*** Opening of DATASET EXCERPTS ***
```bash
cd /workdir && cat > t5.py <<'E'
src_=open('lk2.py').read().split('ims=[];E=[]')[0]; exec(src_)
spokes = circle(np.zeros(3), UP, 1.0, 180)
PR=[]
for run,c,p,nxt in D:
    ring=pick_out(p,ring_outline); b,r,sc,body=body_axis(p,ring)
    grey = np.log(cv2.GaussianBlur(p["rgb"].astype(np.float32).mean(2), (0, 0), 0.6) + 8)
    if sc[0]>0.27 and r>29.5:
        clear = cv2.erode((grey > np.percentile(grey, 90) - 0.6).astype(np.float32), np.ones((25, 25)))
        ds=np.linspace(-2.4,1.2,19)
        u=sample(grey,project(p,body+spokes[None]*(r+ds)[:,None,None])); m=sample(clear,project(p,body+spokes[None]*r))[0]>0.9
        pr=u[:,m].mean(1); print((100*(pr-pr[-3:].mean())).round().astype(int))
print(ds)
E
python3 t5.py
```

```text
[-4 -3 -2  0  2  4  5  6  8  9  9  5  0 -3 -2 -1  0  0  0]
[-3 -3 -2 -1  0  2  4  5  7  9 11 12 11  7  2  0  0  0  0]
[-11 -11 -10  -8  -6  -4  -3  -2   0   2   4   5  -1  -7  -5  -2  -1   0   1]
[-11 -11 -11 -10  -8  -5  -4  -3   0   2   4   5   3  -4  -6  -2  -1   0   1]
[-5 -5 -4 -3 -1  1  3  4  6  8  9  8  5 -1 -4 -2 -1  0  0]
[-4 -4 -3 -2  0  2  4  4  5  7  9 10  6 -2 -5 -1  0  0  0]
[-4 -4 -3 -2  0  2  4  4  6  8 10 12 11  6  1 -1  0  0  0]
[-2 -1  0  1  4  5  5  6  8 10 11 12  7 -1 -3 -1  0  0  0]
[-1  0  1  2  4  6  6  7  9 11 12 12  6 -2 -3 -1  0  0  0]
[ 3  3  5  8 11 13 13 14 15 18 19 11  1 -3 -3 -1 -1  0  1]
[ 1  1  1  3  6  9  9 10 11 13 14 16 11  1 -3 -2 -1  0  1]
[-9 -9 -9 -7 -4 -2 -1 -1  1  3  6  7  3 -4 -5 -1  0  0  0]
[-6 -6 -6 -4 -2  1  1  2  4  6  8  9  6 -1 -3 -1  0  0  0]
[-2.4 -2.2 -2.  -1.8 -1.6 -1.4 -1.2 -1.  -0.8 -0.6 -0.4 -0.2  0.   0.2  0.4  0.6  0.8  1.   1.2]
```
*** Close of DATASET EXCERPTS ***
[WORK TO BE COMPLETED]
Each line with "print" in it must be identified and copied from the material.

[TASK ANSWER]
        pr=u[:,m].mean(1); print((100*(pr-pr[-3:].mean())).round().astype(int))
print(ds)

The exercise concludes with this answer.